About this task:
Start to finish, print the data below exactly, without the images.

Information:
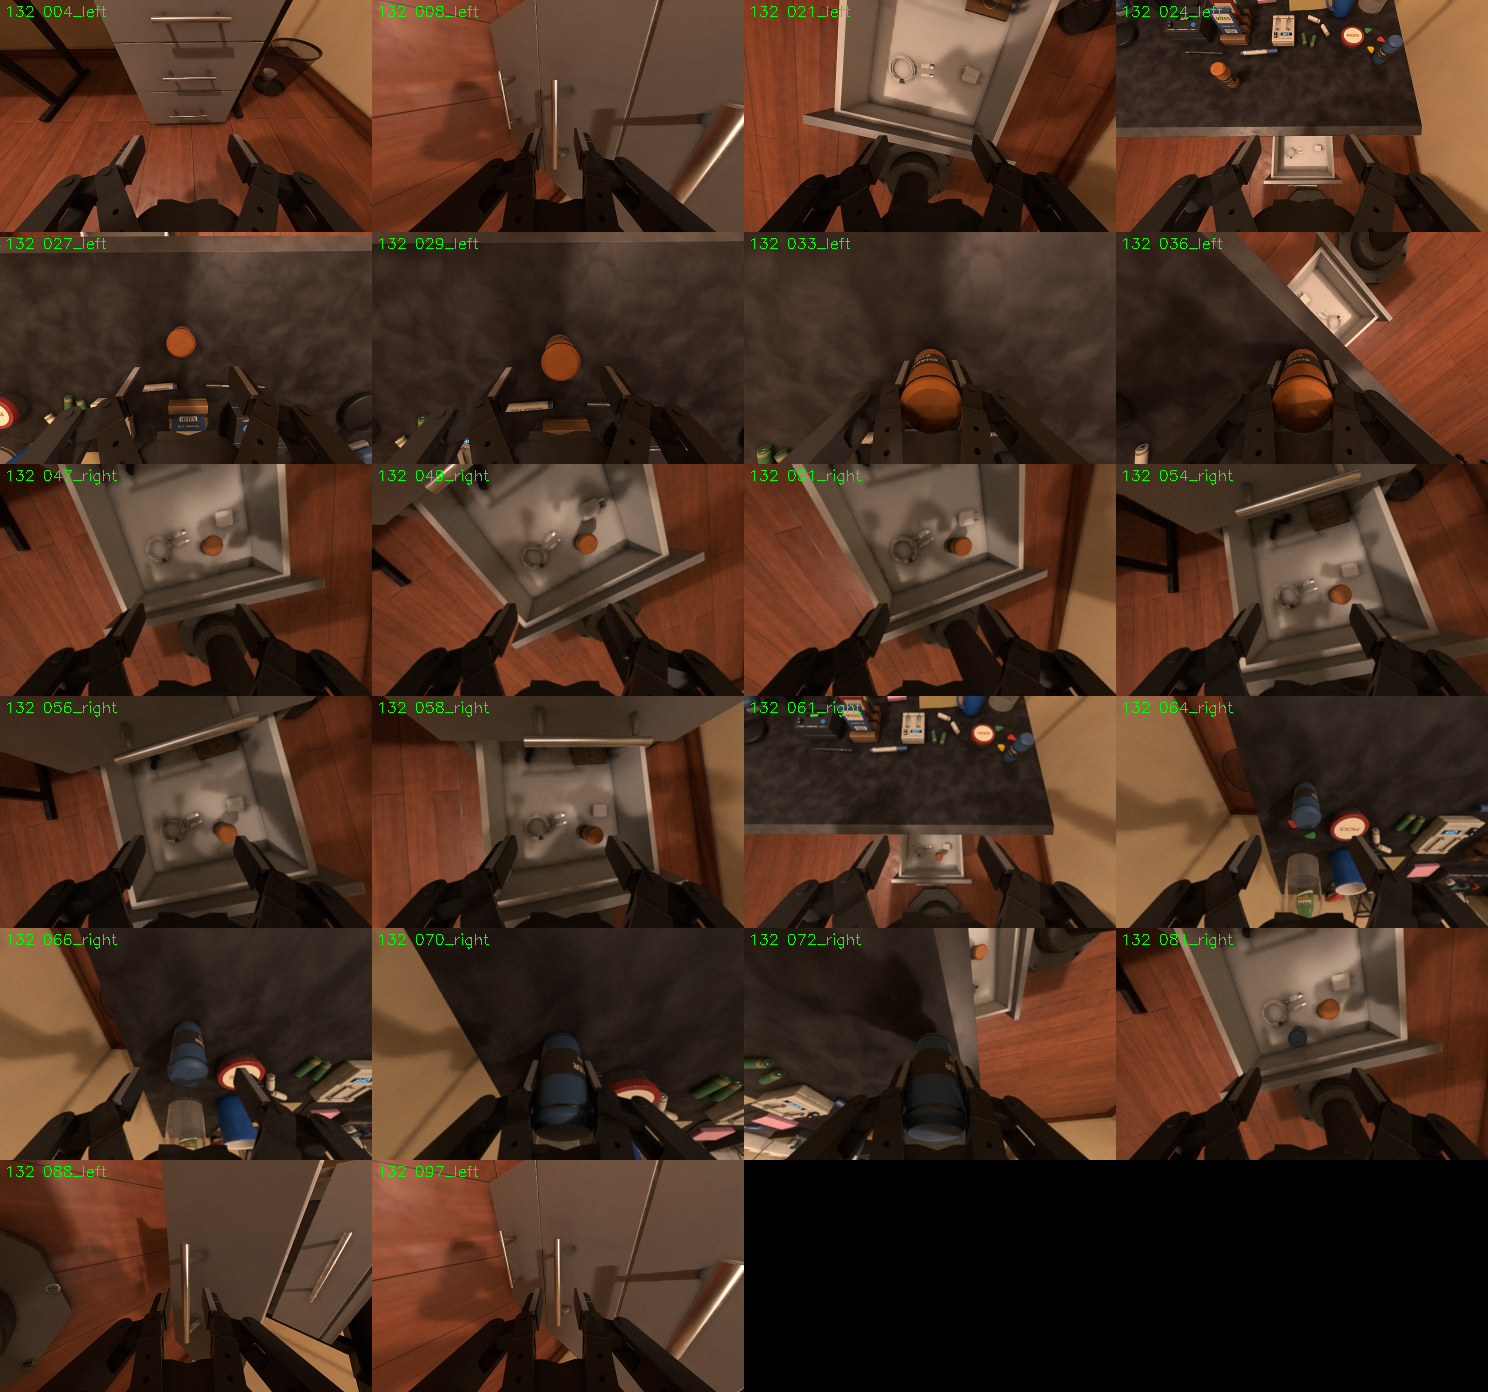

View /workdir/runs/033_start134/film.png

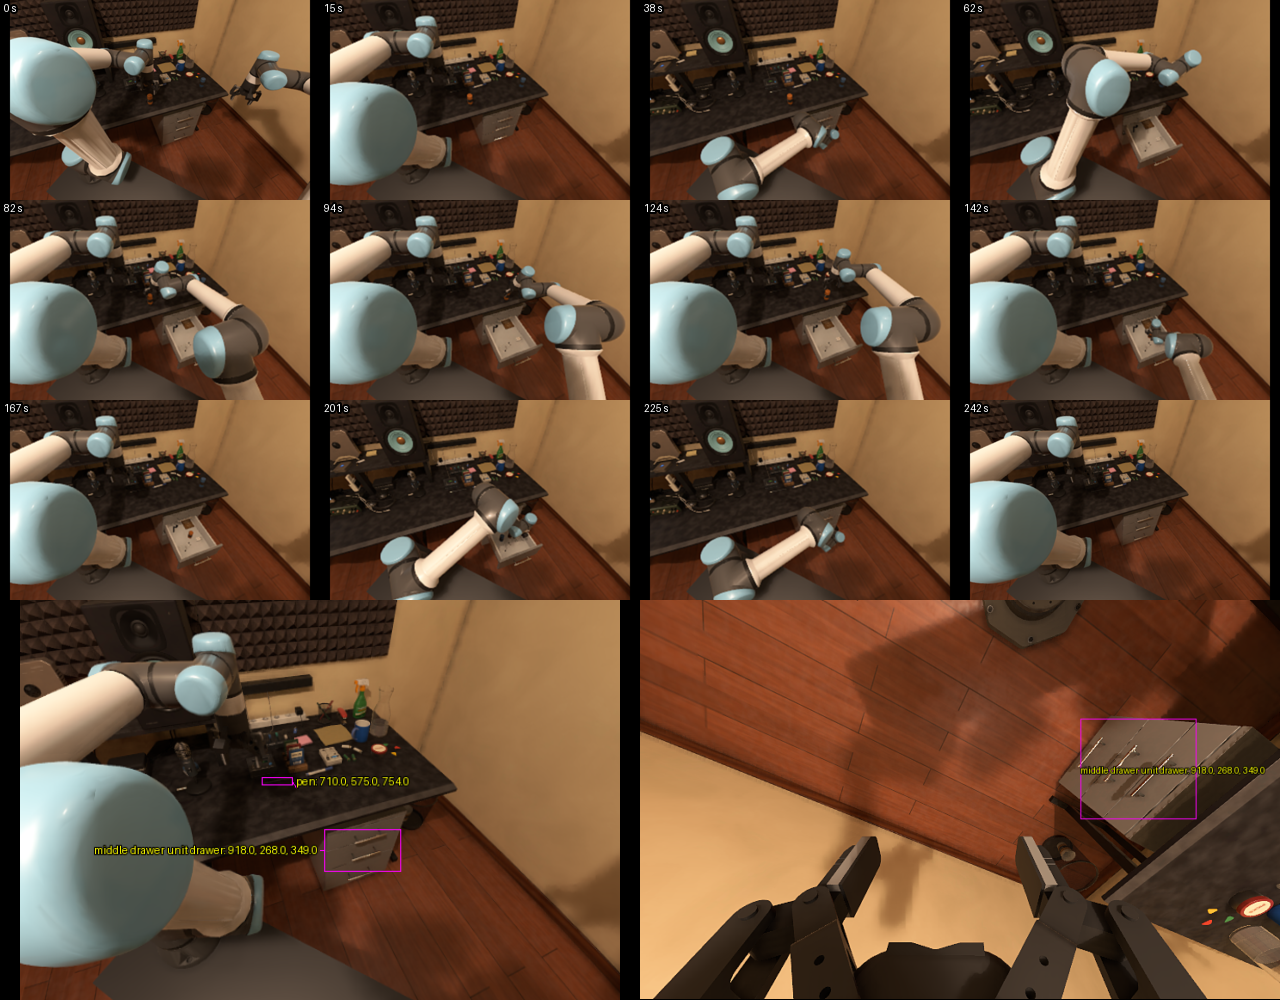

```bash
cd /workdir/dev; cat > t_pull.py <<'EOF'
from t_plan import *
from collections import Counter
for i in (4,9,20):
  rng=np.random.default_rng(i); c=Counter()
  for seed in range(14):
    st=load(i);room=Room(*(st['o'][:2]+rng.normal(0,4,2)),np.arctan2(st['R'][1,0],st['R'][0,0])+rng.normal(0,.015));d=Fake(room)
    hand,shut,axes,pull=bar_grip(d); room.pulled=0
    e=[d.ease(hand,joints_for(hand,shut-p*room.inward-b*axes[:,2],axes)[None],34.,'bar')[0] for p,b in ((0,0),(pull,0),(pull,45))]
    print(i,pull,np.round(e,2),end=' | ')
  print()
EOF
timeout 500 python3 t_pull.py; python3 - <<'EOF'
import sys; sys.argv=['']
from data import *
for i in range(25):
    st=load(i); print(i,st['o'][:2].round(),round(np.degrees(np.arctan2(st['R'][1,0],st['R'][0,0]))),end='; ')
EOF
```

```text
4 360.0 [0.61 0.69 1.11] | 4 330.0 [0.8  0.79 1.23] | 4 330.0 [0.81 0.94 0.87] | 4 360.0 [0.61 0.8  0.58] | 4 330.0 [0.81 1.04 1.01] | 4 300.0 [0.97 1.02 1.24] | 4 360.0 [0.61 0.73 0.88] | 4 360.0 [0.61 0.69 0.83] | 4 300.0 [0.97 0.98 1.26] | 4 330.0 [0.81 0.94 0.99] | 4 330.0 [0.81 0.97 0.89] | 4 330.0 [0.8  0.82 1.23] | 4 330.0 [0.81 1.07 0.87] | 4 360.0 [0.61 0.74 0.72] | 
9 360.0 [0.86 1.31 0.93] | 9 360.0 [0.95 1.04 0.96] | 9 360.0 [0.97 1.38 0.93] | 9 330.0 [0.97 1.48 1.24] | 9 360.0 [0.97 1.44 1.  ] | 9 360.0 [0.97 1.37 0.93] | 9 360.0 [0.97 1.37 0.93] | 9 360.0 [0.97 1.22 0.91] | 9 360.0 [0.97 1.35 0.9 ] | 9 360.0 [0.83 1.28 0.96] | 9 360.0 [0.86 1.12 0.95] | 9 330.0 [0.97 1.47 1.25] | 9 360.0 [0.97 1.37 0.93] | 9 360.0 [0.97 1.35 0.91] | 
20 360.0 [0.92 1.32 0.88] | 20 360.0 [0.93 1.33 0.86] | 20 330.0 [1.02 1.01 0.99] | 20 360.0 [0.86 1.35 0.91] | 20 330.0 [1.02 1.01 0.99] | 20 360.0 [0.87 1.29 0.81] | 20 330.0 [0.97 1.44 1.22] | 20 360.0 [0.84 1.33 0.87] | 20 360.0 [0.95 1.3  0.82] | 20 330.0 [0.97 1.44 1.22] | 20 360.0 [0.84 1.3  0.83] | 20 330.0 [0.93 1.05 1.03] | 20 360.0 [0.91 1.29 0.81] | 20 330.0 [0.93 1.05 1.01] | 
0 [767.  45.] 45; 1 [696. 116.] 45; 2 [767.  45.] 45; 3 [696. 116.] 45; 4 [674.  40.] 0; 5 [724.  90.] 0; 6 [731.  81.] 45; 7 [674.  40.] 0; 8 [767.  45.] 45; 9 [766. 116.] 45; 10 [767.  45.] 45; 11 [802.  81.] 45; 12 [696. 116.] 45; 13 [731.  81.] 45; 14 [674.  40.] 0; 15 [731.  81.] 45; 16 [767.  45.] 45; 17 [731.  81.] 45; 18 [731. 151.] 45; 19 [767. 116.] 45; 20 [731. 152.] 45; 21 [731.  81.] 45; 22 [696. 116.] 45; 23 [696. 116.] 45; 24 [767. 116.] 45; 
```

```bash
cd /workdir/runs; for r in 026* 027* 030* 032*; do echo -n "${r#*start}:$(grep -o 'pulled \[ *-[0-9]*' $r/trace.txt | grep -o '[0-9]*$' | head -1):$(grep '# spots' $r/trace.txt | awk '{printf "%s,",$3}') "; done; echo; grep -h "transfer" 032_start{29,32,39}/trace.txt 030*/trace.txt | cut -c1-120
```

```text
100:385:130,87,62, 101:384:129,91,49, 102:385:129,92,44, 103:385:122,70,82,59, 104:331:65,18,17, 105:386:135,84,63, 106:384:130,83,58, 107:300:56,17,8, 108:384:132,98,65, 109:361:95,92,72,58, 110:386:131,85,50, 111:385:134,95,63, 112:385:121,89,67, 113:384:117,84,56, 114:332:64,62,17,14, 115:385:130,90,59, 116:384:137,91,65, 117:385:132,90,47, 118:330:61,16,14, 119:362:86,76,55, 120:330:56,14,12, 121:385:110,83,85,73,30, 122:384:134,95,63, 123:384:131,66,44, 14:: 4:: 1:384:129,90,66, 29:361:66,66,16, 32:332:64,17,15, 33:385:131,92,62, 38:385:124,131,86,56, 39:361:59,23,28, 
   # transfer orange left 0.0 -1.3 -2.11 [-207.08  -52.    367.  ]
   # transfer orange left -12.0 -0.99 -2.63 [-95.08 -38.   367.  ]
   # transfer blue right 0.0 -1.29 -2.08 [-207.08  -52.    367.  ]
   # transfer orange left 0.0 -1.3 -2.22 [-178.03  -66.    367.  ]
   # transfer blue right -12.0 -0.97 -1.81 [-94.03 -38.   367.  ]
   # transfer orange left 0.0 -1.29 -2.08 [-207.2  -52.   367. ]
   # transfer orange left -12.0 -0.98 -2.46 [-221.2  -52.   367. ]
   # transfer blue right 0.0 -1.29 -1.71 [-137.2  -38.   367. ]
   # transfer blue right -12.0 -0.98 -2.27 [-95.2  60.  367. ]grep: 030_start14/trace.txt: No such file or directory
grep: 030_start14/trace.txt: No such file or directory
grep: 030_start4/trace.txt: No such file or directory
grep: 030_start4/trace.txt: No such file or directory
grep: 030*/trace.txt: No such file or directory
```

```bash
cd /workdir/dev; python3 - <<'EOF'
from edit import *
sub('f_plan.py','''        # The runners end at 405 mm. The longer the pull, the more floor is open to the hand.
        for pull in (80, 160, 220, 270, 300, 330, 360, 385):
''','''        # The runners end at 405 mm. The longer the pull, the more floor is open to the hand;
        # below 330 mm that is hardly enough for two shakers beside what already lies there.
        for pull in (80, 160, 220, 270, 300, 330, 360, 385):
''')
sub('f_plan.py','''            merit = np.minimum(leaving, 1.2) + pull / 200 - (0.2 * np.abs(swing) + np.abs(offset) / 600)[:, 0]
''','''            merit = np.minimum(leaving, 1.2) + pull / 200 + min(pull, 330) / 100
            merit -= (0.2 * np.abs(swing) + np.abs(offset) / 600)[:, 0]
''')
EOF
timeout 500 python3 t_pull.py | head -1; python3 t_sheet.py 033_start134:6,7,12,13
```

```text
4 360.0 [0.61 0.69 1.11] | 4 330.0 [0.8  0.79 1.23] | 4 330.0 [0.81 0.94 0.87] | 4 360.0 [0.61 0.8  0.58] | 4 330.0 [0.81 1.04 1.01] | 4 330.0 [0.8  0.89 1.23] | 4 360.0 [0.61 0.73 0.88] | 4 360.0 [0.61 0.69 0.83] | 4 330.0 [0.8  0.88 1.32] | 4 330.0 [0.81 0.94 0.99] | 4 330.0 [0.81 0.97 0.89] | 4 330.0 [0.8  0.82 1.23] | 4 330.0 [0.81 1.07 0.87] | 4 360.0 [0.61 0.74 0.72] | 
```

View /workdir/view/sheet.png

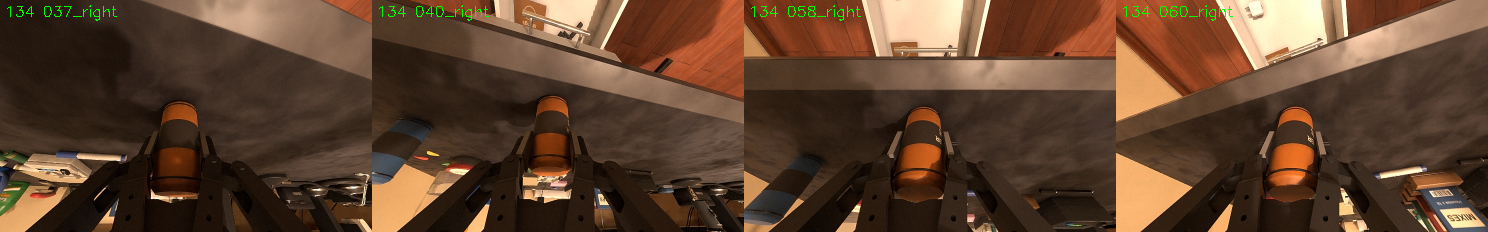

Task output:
View /workdir/runs/033_start134/film.png


```bash
cd /workdir/dev; cat > t_pull.py <<'EOF'
from t_plan import *
from collections import Counter
for i in (4,9,20):
  rng=np.random.default_rng(i); c=Counter()
  for seed in range(14):
    st=load(i);room=Room(*(st['o'][:2]+rng.normal(0,4,2)),np.arctan2(st['R'][1,0],st['R'][0,0])+rng.normal(0,.015));d=Fake(room)
    hand,shut,axes,pull=bar_grip(d); room.pulled=0
    e=[d.ease(hand,joints_for(hand,shut-p*room.inward-b*axes[:,2],axes)[None],34.,'bar')[0] for p,b in ((0,0),(pull,0),(pull,45))]
    print(i,pull,np.round(e,2),end=' | ')
  print()
EOF
timeout 500 python3 t_pull.py; python3 - <<'EOF'
import sys; sys.argv=['']
from data import *
for i in range(25):
    st=load(i); print(i,st['o'][:2].round(),round(np.degrees(np.arctan2(st['R'][1,0],st['R'][0,0]))),end='; ')
EOF
```

```text
4 360.0 [0.61 0.69 1.11] | 4 330.0 [0.8  0.79 1.23] | 4 330.0 [0.81 0.94 0.87] | 4 360.0 [0.61 0.8  0.58] | 4 330.0 [0.81 1.04 1.01] | 4 300.0 [0.97 1.02 1.24] | 4 360.0 [0.61 0.73 0.88] | 4 360.0 [0.61 0.69 0.83] | 4 300.0 [0.97 0.98 1.26] | 4 330.0 [0.81 0.94 0.99] | 4 330.0 [0.81 0.97 0.89] | 4 330.0 [0.8  0.82 1.23] | 4 330.0 [0.81 1.07 0.87] | 4 360.0 [0.61 0.74 0.72] | 
9 360.0 [0.86 1.31 0.93] | 9 360.0 [0.95 1.04 0.96] | 9 360.0 [0.97 1.38 0.93] | 9 330.0 [0.97 1.48 1.24] | 9 360.0 [0.97 1.44 1.  ] | 9 360.0 [0.97 1.37 0.93] | 9 360.0 [0.97 1.37 0.93] | 9 360.0 [0.97 1.22 0.91] | 9 360.0 [0.97 1.35 0.9 ] | 9 360.0 [0.83 1.28 0.96] | 9 360.0 [0.86 1.12 0.95] | 9 330.0 [0.97 1.47 1.25] | 9 360.0 [0.97 1.37 0.93] | 9 360.0 [0.97 1.35 0.91] | 
20 360.0 [0.92 1.32 0.88] | 20 360.0 [0.93 1.33 0.86] | 20 330.0 [1.02 1.01 0.99] | 20 360.0 [0.86 1.35 0.91] | 20 330.0 [1.02 1.01 0.99] | 20 360.0 [0.87 1.29 0.81] | 20 330.0 [0.97 1.44 1.22] | 20 360.0 [0.84 1.33 0.87] | 20 360.0 [0.95 1.3  0.82] | 20 330.0 [0.97 1.44 1.22] | 20 360.0 [0.84 1.3  0.83] | 20 330.0 [0.93 1.05 1.03] | 20 360.0 [0.91 1.29 0.81] | 20 330.0 [0.93 1.05 1.01] | 
0 [767.  45.] 45; 1 [696. 116.] 45; 2 [767.  45.] 45; 3 [696. 116.] 45; 4 [674.  40.] 0; 5 [724.  90.] 0; 6 [731.  81.] 45; 7 [674.  40.] 0; 8 [767.  45.] 45; 9 [766. 116.] 45; 10 [767.  45.] 45; 11 [802.  81.] 45; 12 [696. 116.] 45; 13 [731.  81.] 45; 14 [674.  40.] 0; 15 [731.  81.] 45; 16 [767.  45.] 45; 17 [731.  81.] 45; 18 [731. 151.] 45; 19 [767. 116.] 45; 20 [731. 152.] 45; 21 [731.  81.] 45; 22 [696. 116.] 45; 23 [696. 116.] 45; 24 [767. 116.] 45; 
```

```bash
cd /workdir/runs; for r in 026* 027* 030* 032*; do echo -n "${r#*start}:$(grep -o 'pulled \[ *-[0-9]*' $r/trace.txt | grep -o '[0-9]*$' | head -1):$(grep '# spots' $r/trace.txt | awk '{printf "%s,",$3}') "; done; echo; grep -h "transfer" 032_start{29,32,39}/trace.txt 030*/trace.txt | cut -c1-120
```

```text
100:385:130,87,62, 101:384:129,91,49, 102:385:129,92,44, 103:385:122,70,82,59, 104:331:65,18,17, 105:386:135,84,63, 106:384:130,83,58, 107:300:56,17,8, 108:384:132,98,65, 109:361:95,92,72,58, 110:386:131,85,50, 111:385:134,95,63, 112:385:121,89,67, 113:384:117,84,56, 114:332:64,62,17,14, 115:385:130,90,59, 116:384:137,91,65, 117:385:132,90,47, 118:330:61,16,14, 119:362:86,76,55, 120:330:56,14,12, 121:385:110,83,85,73,30, 122:384:134,95,63, 123:384:131,66,44, 14:: 4:: 1:384:129,90,66, 29:361:66,66,16, 32:332:64,17,15, 33:385:131,92,62, 38:385:124,131,86,56, 39:361:59,23,28, 
   # transfer orange left 0.0 -1.3 -2.11 [-207.08  -52.    367.  ]
   # transfer orange left -12.0 -0.99 -2.63 [-95.08 -38.   367.  ]
   # transfer blue right 0.0 -1.29 -2.08 [-207.08  -52.    367.  ]
   # transfer orange left 0.0 -1.3 -2.22 [-178.03  -66.    367.  ]
   # transfer blue right -12.0 -0.97 -1.81 [-94.03 -38.   367.  ]
   # transfer orange left 0.0 -1.29 -2.08 [-207.2  -52.   367. ]
   # transfer orange left -12.0 -0.98 -2.46 [-221.2  -52.   367. ]
   # transfer blue right 0.0 -1.29 -1.71 [-137.2  -38.   367. ]
   # transfer blue right -12.0 -0.98 -2.27 [-95.2  60.  367. ]grep: 030_start14/trace.txt: No such file or directory
grep: 030_start14/trace.txt: No such file or directory
grep: 030_start4/trace.txt: No such file or directory
grep: 030_start4/trace.txt: No such file or directory
grep: 030*/trace.txt: No such file or directory
```

```bash
cd /workdir/dev; python3 - <<'EOF'
from edit import *
sub('f_plan.py','''        # The runners end at 405 mm. The longer the pull, the more floor is open to the hand.
        for pull in (80, 160, 220, 270, 300, 330, 360, 385):
''','''        # The runners end at 405 mm. The longer the pull, the more floor is open to the hand;
        # below 330 mm that is hardly enough for two shakers beside what already lies there.
        for pull in (80, 160, 220, 270, 300, 330, 360, 385):
''')
sub('f_plan.py','''            merit = np.minimum(leaving, 1.2) + pull / 200 - (0.2 * np.abs(swing) + np.abs(offset) / 600)[:, 0]
''','''            merit = np.minimum(leaving, 1.2) + pull / 200 + min(pull, 330) / 100
            merit -= (0.2 * np.abs(swing) + np.abs(offset) / 600)[:, 0]
''')
EOF
timeout 500 python3 t_pull.py | head -1; python3 t_sheet.py 033_start134:6,7,12,13
```

```text
4 360.0 [0.61 0.69 1.11] | 4 330.0 [0.8  0.79 1.23] | 4 330.0 [0.81 0.94 0.87] | 4 360.0 [0.61 0.8  0.58] | 4 330.0 [0.81 1.04 1.01] | 4 330.0 [0.8  0.89 1.23] | 4 360.0 [0.61 0.73 0.88] | 4 360.0 [0.61 0.69 0.83] | 4 330.0 [0.8  0.88 1.32] | 4 330.0 [0.81 0.94 0.99] | 4 330.0 [0.81 0.97 0.89] | 4 330.0 [0.8  0.82 1.23] | 4 330.0 [0.81 1.07 0.87] | 4 360.0 [0.61 0.74 0.72] | 
```

View /workdir/view/sheet.png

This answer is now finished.